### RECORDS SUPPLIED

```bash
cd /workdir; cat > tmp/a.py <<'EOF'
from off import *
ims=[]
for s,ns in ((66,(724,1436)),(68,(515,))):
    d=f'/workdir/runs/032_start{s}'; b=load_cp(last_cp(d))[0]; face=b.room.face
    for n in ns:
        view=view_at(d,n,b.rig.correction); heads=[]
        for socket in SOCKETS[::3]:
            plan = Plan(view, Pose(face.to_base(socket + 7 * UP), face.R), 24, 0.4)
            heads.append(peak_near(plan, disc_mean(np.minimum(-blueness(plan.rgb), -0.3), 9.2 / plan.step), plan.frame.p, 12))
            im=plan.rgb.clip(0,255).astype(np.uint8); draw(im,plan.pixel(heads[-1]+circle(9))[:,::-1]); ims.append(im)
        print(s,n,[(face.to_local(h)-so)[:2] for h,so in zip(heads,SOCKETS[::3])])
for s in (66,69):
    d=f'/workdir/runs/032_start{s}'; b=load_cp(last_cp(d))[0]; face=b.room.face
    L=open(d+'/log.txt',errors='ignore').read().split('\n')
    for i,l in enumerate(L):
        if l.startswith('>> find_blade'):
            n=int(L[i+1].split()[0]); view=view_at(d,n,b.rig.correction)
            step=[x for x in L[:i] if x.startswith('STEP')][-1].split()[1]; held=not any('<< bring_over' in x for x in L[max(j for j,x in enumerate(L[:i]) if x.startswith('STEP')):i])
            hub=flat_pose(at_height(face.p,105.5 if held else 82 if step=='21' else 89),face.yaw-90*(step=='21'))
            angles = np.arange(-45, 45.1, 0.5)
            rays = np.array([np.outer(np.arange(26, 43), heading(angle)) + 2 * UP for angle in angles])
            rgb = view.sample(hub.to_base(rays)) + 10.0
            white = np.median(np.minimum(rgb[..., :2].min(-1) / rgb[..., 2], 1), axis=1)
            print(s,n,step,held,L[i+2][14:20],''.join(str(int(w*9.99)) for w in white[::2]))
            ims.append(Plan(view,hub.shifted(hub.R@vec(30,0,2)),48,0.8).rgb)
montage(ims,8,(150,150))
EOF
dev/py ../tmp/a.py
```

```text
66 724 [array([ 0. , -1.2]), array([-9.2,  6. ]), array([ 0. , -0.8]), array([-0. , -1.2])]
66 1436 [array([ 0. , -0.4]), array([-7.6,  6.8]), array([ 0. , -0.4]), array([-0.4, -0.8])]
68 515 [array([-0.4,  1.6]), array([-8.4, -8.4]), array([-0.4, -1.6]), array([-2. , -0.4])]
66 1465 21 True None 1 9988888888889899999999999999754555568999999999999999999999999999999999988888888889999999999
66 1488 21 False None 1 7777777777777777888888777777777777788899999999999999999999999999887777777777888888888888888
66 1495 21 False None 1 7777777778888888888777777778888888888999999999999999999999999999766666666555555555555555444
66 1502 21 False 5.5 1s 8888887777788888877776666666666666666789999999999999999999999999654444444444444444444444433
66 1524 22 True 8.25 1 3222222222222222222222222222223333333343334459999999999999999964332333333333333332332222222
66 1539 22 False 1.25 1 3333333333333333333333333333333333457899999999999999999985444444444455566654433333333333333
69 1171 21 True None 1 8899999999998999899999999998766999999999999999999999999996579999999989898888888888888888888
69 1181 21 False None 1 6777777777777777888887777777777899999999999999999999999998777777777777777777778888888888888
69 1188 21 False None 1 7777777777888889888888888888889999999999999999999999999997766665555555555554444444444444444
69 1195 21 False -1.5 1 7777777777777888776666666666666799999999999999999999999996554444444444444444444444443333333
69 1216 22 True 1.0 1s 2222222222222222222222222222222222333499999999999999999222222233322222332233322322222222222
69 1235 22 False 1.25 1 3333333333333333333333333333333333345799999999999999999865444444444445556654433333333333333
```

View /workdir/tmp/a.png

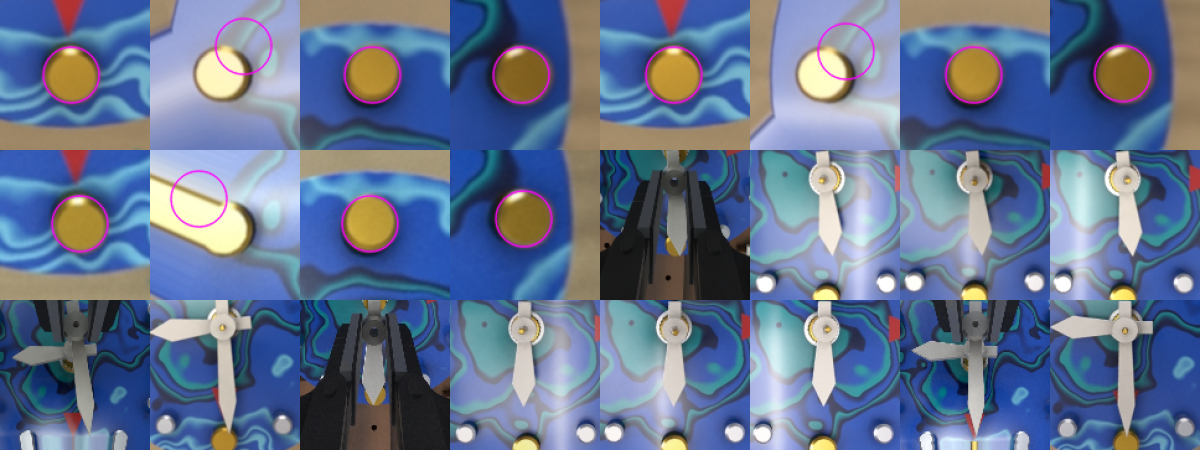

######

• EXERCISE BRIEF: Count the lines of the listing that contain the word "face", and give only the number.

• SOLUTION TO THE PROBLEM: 5